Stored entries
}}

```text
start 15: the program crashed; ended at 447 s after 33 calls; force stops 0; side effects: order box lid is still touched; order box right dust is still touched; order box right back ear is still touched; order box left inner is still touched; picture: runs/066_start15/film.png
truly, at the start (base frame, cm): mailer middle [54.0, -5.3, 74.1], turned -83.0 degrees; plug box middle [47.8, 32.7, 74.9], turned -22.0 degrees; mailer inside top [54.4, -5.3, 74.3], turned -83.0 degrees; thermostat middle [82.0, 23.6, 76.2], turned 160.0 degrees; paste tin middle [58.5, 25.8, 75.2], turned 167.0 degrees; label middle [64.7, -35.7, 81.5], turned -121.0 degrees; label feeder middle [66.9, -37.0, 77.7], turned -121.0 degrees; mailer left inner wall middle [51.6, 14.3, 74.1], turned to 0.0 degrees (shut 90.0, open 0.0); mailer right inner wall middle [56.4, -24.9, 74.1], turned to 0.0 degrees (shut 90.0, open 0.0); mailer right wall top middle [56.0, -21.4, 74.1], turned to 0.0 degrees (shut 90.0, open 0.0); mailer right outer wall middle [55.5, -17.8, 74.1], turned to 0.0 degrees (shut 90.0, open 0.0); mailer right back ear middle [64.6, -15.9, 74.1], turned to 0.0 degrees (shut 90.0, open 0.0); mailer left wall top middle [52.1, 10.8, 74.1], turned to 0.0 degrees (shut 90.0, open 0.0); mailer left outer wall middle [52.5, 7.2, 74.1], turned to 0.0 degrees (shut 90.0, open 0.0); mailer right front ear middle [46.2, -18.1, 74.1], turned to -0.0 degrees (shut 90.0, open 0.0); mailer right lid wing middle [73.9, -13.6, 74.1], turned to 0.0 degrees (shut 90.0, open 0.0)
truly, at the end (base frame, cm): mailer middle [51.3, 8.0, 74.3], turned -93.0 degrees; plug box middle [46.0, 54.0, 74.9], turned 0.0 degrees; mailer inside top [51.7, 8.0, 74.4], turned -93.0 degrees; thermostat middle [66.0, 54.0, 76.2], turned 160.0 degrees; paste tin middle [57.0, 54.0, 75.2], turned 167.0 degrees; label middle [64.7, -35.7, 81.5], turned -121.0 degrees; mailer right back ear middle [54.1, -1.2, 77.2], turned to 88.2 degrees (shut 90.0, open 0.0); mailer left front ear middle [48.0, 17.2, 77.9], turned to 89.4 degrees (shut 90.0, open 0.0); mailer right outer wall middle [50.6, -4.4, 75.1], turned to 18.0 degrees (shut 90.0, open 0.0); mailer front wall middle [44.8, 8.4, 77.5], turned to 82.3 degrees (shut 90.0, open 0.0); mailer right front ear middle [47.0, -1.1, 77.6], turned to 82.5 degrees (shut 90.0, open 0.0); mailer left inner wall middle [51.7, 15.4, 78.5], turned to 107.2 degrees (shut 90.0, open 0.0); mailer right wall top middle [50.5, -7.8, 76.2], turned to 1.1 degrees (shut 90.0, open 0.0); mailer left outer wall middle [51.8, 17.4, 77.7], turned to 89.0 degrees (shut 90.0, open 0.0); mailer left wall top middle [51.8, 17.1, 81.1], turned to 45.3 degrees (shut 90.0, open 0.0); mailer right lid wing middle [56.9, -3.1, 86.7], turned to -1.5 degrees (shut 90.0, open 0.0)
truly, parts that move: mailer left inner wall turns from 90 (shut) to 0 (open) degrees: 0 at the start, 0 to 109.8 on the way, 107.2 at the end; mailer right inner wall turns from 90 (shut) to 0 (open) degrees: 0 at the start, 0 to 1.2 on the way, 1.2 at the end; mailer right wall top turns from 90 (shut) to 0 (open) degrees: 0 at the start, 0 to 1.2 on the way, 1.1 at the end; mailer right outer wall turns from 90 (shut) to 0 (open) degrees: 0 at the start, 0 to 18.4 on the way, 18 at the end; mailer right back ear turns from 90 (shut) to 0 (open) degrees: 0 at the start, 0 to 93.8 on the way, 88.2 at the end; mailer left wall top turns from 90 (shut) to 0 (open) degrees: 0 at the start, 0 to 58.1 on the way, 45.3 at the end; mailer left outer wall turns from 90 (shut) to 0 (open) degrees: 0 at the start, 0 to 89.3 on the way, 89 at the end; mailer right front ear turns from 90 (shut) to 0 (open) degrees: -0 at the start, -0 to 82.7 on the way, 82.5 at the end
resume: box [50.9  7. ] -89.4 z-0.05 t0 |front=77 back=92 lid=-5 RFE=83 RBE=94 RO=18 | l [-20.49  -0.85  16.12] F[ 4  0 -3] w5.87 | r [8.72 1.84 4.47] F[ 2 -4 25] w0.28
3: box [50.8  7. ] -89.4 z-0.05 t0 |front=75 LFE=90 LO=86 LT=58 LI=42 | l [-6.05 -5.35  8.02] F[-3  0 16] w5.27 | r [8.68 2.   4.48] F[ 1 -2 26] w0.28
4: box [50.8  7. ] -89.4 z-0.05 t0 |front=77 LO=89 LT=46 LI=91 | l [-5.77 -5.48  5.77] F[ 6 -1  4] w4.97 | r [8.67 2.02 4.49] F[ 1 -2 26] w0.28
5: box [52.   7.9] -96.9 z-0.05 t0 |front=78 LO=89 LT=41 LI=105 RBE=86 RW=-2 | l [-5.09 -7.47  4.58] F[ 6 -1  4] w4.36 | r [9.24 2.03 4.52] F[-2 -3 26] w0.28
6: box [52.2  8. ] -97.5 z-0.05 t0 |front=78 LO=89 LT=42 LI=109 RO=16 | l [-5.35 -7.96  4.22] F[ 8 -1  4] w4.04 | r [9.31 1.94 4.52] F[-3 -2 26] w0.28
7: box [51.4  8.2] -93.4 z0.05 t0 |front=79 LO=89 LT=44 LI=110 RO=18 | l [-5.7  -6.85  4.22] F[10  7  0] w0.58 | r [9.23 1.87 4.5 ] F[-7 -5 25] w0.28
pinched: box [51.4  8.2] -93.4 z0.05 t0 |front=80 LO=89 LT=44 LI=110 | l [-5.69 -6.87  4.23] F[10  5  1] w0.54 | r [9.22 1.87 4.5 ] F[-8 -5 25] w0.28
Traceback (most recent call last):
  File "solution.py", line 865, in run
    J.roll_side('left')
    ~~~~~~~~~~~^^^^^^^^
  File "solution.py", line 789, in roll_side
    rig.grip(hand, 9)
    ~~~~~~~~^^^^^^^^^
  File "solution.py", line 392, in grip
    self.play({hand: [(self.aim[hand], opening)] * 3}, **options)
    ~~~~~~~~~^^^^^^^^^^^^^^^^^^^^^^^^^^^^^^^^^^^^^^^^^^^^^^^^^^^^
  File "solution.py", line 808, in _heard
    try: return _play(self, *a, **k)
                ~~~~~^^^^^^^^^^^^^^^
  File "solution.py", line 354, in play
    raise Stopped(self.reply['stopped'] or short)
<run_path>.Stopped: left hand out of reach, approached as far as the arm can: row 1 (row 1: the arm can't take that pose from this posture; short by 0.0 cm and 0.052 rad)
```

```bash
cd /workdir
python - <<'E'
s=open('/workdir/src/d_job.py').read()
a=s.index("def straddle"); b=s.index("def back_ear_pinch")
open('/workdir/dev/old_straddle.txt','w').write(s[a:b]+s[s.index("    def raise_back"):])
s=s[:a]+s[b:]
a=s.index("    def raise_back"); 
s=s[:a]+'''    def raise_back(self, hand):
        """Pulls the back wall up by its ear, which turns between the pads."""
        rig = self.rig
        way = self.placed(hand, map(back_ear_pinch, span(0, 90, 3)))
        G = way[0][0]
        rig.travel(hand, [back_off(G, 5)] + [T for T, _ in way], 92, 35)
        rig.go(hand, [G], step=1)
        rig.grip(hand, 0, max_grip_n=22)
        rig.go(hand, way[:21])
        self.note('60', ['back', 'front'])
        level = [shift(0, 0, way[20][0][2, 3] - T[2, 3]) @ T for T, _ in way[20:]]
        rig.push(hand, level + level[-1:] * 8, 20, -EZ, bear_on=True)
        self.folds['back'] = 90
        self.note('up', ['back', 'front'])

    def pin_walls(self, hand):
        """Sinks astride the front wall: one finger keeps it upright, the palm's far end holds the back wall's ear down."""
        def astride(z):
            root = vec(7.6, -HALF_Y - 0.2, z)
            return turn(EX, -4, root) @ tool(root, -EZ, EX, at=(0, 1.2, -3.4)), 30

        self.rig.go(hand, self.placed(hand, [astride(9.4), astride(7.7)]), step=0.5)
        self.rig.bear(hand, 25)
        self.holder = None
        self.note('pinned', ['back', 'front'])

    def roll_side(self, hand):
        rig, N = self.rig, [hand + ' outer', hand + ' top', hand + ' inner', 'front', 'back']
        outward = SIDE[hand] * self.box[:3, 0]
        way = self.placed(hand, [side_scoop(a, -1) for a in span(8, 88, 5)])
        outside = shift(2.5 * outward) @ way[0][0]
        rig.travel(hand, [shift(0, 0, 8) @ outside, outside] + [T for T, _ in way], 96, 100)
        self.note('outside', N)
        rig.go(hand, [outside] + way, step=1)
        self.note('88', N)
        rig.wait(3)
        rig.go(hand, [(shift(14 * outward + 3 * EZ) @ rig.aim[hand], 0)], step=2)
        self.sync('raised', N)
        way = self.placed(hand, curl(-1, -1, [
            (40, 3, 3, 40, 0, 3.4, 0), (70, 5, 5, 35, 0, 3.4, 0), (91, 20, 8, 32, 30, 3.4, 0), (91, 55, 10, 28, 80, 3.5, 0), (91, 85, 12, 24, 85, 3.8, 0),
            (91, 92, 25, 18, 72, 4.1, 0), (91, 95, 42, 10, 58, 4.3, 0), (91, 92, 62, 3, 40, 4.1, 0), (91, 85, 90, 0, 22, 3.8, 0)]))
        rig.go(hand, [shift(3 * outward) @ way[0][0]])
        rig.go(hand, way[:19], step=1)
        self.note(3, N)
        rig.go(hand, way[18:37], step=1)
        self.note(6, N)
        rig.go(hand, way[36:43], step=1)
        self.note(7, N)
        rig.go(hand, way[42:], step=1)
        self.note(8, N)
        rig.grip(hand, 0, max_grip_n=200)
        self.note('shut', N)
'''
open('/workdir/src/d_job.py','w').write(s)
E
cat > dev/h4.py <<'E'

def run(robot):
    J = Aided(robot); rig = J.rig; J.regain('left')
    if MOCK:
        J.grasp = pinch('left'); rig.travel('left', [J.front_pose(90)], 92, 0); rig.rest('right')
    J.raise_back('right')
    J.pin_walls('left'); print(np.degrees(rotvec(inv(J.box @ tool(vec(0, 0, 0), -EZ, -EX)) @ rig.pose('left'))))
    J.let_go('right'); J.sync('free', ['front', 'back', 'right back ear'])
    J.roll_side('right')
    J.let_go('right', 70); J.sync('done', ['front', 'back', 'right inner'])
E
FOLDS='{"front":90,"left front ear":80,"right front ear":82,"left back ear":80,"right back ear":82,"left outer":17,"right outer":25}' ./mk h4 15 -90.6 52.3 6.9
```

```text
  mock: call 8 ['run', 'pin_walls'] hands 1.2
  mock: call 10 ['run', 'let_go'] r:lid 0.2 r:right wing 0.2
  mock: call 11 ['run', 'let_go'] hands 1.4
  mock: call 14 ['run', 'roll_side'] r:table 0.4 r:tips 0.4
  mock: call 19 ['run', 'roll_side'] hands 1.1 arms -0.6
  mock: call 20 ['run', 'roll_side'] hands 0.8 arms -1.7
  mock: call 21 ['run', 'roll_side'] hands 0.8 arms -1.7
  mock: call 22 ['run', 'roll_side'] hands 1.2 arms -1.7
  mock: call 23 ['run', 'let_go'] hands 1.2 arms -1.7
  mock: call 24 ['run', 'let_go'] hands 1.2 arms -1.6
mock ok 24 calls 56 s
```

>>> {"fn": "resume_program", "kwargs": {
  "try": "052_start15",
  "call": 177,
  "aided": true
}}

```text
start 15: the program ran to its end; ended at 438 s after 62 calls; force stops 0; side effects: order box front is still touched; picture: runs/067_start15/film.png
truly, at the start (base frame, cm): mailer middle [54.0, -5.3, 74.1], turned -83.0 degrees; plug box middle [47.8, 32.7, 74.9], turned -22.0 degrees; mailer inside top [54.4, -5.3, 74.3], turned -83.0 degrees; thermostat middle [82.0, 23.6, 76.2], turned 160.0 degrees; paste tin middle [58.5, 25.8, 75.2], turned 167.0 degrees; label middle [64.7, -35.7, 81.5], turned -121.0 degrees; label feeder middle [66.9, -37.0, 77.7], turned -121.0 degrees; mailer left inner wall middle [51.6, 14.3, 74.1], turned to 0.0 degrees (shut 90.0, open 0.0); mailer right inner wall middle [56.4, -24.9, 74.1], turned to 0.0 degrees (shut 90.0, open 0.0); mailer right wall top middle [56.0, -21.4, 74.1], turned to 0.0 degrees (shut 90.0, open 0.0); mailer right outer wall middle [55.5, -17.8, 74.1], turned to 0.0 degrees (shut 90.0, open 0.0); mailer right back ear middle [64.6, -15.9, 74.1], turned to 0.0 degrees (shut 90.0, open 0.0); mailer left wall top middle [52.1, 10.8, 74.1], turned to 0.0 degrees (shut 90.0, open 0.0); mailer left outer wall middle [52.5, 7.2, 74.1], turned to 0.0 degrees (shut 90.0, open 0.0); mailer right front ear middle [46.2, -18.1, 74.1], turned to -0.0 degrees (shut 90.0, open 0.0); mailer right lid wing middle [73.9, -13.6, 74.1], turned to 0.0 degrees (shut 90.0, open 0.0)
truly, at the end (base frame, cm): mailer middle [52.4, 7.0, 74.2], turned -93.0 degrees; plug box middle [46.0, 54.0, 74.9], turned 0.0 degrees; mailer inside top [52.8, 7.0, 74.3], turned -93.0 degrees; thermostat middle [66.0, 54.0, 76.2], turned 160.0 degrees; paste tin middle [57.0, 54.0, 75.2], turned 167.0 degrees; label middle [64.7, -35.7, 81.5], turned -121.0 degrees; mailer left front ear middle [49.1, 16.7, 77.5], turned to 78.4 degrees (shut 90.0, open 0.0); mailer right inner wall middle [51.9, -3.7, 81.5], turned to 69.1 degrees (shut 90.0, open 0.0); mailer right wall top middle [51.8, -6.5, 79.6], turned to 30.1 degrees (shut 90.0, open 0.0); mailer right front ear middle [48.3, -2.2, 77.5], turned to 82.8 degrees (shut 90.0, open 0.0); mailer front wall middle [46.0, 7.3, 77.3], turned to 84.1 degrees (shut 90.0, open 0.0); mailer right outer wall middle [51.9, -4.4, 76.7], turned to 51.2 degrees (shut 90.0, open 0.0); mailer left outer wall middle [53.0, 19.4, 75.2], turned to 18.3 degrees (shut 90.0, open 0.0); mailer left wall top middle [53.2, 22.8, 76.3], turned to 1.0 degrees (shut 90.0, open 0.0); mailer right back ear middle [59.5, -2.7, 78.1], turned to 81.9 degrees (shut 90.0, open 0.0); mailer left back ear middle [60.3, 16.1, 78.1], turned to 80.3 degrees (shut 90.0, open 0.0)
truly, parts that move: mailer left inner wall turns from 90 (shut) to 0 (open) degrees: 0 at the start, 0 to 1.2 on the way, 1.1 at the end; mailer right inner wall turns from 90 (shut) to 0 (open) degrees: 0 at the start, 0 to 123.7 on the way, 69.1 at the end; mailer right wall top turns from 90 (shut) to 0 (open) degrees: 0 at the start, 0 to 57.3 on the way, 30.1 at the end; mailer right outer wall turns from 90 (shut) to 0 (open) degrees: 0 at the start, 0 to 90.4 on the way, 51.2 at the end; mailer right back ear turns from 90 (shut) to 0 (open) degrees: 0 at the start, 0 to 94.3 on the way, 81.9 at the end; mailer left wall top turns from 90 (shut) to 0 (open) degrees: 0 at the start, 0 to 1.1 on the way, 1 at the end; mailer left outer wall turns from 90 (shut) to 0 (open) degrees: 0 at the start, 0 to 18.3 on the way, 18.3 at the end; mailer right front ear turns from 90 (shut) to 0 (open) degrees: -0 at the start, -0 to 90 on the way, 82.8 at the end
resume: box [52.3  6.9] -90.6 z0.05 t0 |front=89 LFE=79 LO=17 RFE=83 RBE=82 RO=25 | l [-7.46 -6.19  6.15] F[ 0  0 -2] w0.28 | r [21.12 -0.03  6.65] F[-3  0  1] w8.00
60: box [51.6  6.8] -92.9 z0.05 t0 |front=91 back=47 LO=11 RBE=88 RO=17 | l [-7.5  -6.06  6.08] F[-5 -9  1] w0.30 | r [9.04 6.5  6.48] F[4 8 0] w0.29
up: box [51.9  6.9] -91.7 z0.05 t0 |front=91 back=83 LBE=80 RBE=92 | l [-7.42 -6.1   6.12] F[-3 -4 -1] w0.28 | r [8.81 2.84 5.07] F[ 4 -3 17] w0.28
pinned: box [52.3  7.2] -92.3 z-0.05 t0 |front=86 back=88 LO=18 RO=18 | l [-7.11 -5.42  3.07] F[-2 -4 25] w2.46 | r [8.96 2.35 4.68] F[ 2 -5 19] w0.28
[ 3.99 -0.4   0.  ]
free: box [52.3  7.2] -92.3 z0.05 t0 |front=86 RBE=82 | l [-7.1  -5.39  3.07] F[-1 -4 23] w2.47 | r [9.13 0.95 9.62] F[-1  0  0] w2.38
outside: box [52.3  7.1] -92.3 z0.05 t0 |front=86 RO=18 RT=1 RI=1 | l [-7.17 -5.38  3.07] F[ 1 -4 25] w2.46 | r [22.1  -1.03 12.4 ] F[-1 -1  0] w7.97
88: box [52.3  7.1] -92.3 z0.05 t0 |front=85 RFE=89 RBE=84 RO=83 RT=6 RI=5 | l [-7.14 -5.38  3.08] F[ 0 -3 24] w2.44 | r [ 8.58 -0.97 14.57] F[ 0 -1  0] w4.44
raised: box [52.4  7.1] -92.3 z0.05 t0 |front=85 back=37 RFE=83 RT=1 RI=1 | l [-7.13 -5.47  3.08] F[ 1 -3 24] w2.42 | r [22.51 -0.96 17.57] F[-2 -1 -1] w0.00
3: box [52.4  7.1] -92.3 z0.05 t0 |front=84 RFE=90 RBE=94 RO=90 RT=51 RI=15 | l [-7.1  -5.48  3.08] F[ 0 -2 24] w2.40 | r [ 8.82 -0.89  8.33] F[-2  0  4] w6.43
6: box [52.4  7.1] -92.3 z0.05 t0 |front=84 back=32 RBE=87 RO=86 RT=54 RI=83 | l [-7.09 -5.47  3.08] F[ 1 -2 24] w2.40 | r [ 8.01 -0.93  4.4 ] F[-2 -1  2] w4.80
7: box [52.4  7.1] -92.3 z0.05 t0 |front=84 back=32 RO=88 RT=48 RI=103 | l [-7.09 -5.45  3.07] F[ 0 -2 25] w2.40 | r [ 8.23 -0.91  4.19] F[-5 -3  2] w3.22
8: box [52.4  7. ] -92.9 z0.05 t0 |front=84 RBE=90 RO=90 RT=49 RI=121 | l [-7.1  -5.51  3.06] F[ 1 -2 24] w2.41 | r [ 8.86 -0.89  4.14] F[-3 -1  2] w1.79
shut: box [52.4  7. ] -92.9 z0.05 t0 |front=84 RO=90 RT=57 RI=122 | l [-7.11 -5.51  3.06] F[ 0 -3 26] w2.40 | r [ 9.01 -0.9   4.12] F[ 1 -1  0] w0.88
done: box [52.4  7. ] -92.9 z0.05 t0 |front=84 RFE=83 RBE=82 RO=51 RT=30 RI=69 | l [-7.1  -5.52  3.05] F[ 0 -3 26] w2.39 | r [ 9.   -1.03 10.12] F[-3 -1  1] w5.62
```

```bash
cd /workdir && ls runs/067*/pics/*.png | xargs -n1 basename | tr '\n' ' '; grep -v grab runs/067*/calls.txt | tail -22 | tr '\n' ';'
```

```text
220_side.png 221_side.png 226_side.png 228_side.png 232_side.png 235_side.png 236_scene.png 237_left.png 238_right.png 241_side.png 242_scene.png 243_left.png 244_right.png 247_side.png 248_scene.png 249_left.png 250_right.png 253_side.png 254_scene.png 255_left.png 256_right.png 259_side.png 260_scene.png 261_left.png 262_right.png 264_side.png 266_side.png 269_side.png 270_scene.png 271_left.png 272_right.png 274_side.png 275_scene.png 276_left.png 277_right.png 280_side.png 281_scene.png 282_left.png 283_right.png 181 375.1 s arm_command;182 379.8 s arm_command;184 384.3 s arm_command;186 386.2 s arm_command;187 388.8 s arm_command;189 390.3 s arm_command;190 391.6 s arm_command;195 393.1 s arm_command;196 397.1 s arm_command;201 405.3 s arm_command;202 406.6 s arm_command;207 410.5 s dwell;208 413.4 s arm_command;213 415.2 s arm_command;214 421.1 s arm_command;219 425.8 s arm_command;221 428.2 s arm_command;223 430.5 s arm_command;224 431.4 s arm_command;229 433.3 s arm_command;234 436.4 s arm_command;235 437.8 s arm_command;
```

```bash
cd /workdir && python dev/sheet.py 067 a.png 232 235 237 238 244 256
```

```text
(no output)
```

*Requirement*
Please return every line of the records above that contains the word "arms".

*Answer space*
  mock: call 19 ['run', 'roll_side'] hands 1.1 arms -0.6
  mock: call 20 ['run', 'roll_side'] hands 0.8 arms -1.7
  mock: call 21 ['run', 'roll_side'] hands 0.8 arms -1.7
  mock: call 22 ['run', 'roll_side'] hands 1.2 arms -1.7
  mock: call 23 ['run', 'let_go'] hands 1.2 arms -1.7
  mock: call 24 ['run', 'let_go'] hands 1.2 arms -1.6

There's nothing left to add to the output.